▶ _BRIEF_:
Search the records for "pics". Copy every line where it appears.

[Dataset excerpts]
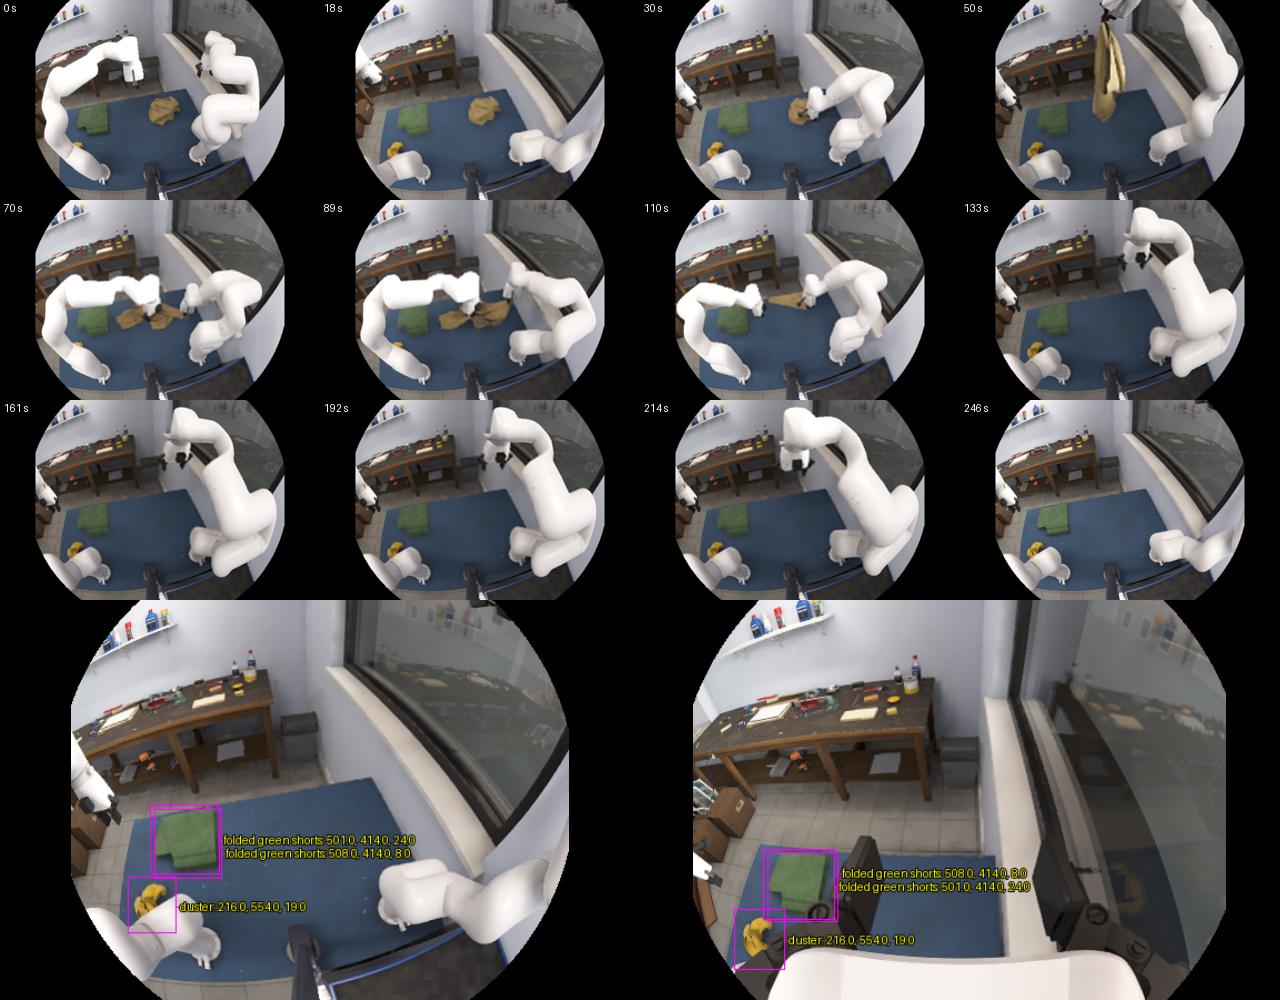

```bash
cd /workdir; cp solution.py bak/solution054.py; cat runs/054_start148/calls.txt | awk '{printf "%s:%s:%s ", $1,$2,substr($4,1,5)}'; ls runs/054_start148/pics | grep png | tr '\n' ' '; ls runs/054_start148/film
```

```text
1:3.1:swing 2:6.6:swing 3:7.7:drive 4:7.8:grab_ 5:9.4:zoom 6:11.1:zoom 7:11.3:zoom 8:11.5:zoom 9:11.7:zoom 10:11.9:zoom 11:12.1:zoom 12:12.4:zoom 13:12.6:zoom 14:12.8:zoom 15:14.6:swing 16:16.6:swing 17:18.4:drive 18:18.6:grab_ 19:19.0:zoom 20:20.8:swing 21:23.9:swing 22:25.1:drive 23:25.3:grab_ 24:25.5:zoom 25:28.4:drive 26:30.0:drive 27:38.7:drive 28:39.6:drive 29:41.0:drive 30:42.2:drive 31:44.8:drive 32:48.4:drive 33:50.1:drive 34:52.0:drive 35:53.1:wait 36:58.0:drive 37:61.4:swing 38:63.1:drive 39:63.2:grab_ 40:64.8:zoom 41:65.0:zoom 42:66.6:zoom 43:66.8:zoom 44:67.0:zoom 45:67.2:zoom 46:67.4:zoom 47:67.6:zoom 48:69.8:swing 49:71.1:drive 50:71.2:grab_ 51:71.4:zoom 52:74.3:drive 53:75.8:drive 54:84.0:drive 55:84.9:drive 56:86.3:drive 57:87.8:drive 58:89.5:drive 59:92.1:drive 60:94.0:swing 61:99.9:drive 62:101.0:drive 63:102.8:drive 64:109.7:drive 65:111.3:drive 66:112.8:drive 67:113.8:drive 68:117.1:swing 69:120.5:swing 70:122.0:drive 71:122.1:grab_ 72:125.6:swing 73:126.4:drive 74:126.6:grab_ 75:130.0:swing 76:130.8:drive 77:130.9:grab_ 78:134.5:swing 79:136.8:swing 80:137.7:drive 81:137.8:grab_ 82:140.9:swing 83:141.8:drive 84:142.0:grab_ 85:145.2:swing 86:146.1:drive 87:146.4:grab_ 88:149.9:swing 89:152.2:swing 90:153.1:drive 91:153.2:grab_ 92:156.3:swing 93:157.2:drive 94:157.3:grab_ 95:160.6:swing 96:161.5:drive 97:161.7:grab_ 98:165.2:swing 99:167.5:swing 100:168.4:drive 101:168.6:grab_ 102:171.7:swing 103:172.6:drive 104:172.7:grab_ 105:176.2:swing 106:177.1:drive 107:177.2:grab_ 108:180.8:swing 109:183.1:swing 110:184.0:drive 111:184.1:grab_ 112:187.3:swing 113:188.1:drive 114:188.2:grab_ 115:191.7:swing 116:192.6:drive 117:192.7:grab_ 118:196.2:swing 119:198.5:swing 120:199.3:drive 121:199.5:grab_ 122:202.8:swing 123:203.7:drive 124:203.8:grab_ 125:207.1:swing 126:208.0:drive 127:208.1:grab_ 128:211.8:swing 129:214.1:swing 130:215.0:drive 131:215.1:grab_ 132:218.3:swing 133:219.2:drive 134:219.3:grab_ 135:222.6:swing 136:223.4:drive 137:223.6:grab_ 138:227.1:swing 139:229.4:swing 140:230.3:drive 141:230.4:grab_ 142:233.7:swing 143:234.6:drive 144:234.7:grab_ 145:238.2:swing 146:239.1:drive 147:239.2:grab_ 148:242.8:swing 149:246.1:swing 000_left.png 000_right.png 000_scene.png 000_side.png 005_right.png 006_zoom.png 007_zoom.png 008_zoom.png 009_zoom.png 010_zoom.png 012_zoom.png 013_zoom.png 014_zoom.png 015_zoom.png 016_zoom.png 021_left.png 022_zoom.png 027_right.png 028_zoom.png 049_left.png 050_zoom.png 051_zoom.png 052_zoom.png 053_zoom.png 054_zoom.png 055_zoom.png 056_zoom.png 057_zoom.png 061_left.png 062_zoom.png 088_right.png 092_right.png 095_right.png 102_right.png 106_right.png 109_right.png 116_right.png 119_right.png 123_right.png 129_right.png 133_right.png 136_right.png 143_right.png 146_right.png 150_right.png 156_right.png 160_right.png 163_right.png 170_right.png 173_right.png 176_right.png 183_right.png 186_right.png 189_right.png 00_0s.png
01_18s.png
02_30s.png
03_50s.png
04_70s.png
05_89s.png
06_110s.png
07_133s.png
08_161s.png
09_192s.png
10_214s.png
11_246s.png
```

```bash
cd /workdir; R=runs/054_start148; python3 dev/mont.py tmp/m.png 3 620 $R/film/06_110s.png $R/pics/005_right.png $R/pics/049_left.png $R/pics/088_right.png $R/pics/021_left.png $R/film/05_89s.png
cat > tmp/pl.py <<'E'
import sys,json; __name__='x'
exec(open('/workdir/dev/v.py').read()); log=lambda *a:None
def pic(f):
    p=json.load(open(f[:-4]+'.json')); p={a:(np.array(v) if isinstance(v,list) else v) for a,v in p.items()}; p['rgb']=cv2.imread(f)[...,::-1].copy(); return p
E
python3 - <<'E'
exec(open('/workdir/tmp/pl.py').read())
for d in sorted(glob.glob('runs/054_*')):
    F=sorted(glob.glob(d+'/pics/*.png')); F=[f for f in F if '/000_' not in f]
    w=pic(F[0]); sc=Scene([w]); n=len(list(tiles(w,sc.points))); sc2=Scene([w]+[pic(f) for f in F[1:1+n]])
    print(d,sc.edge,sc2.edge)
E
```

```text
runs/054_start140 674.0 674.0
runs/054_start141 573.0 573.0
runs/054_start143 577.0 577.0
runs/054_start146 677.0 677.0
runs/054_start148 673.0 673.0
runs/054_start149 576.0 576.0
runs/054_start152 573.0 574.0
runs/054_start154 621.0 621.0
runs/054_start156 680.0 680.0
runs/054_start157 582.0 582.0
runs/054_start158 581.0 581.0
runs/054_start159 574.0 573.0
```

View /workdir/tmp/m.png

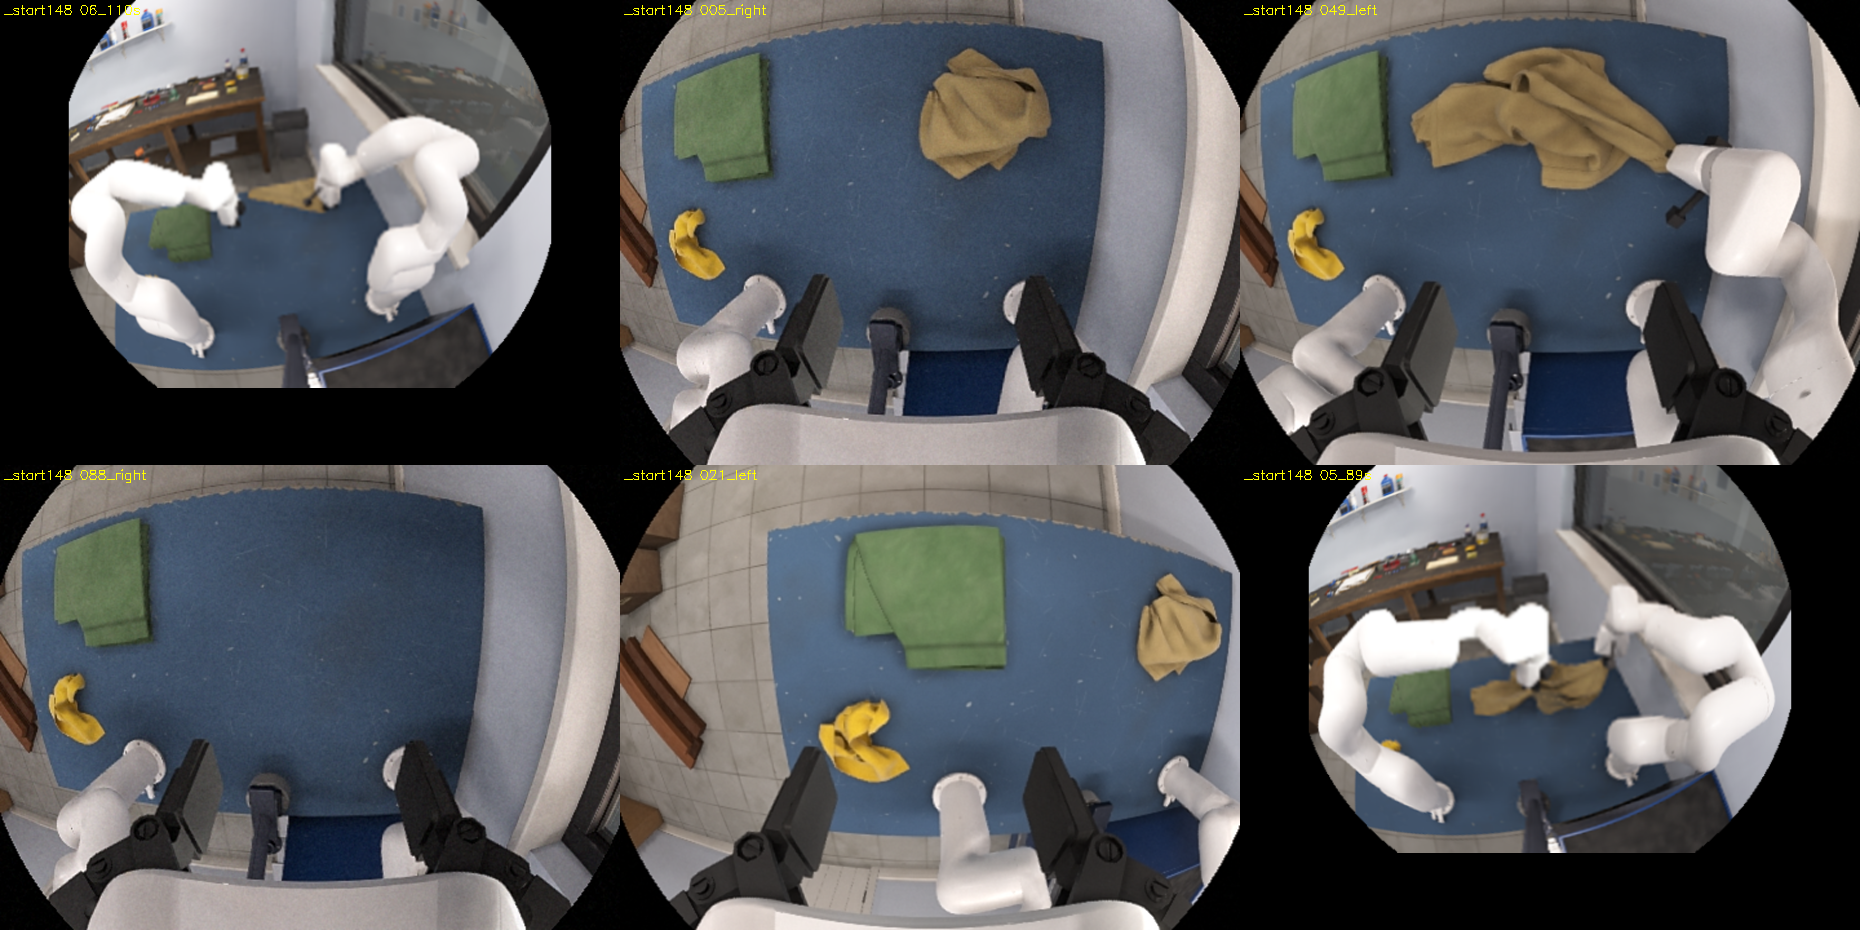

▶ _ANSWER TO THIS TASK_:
cd /workdir; cp solution.py bak/solution054.py; cat runs/054_start148/calls.txt | awk '{printf "%s:%s:%s ", $1,$2,substr($4,1,5)}'; ls runs/054_start148/pics | grep png | tr '\n' ' '; ls runs/054_start148/film
cd /workdir; R=runs/054_start148; python3 dev/mont.py tmp/m.png 3 620 $R/film/06_110s.png $R/pics/005_right.png $R/pics/049_left.png $R/pics/088_right.png $R/pics/021_left.png $R/film/05_89s.png
    F=sorted(glob.glob(d+'/pics/*.png')); F=[f for f in F if '/000_' not in f]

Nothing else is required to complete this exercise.